In conclusion, nano-structured, mesoporous Au/Ce_1−xZr_xO₂ catalysts were successfully synthesized and subjected to CO oxidation reaction. The CO oxidation activity of Zr incorporated catalysts was found to be dependent on Ce/Zr molar ratio. ACZ0.2 catalyst exhibited the superior catalytic activity compared to bare AC catalyst in presence of SO₂ in the feed stream. AC catalyst shows rapid decline in catalytic activity from the first hour of SO₂ exposure, and continue to decline significantly to 35 and 18% after 12 and 18 h of SO₂ exposures, respectively. Whereas ACZ0.2 shows quite stable activity even after 5 h of SO₂ exposure, however, after 12 and 18 h, the activity decreases to 62 and 55%, respectively.
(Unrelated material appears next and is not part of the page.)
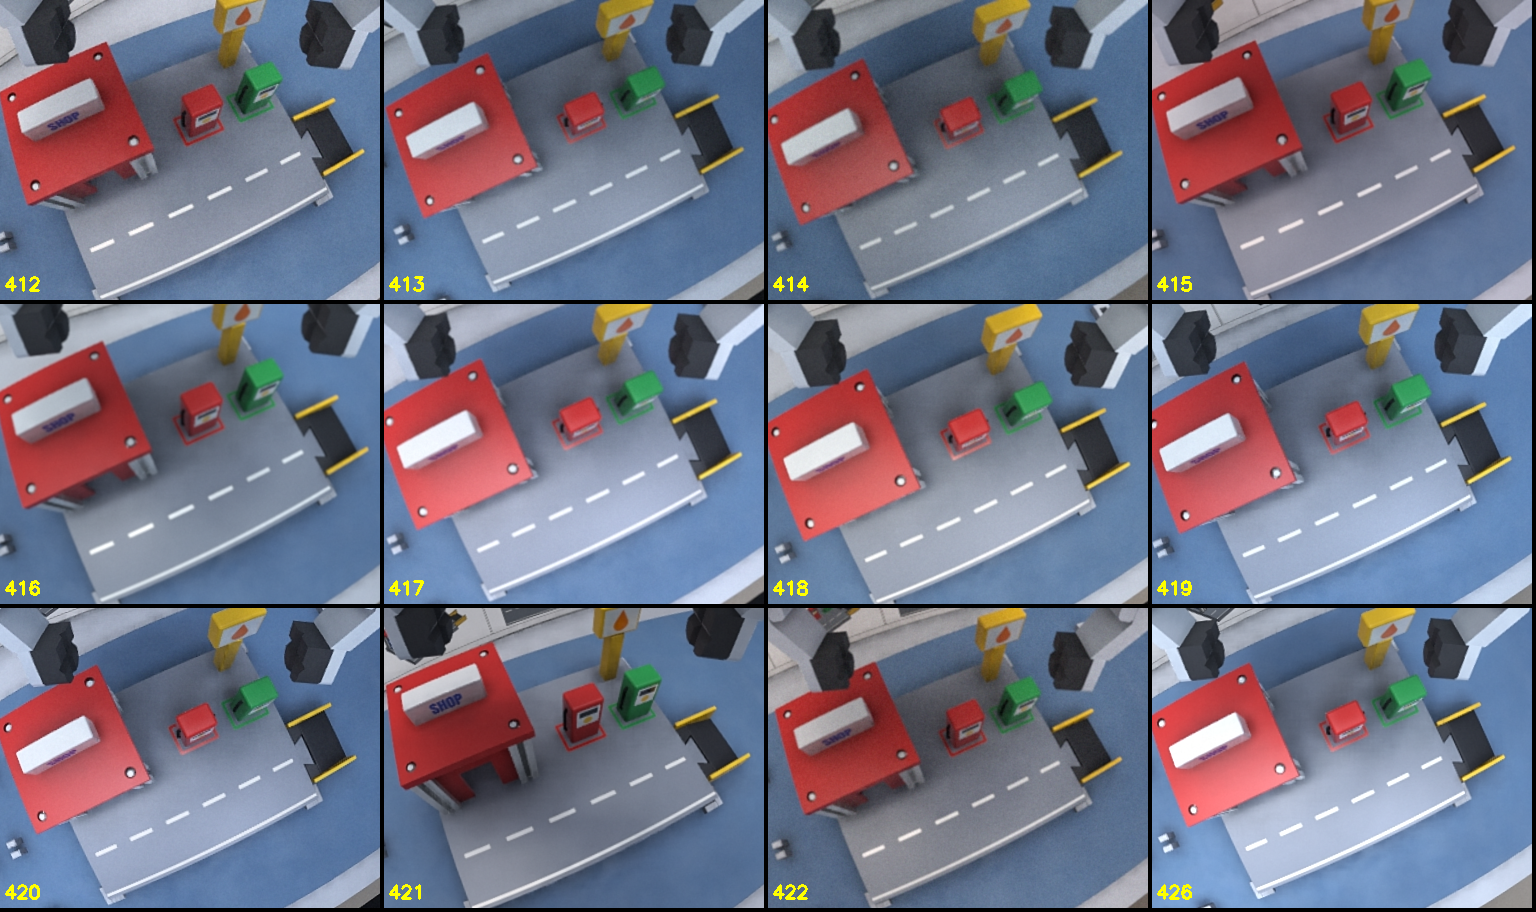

These results clearly confirm the sulphur resistance of Zr incorporated catalyst. Catalyst regeneration by heat treatment under O₂ atmosphere results in significant improvement/regain of suppressed catalytic activity. After regeneration, merely 15% catalytic activity loss was observed over ACZ0.2, while it was almost 50% loss with AC catalyst. This again confirms the significance of Zr incorporation with CeO₂ for improved activity. Regeneration studies also reveal that the interaction between sulphur species and the catalyst was only suprafacial. In this way it appears that Au nano-particles based CO oxidation catalysts shows potential for their practical applications if improved support materials are used.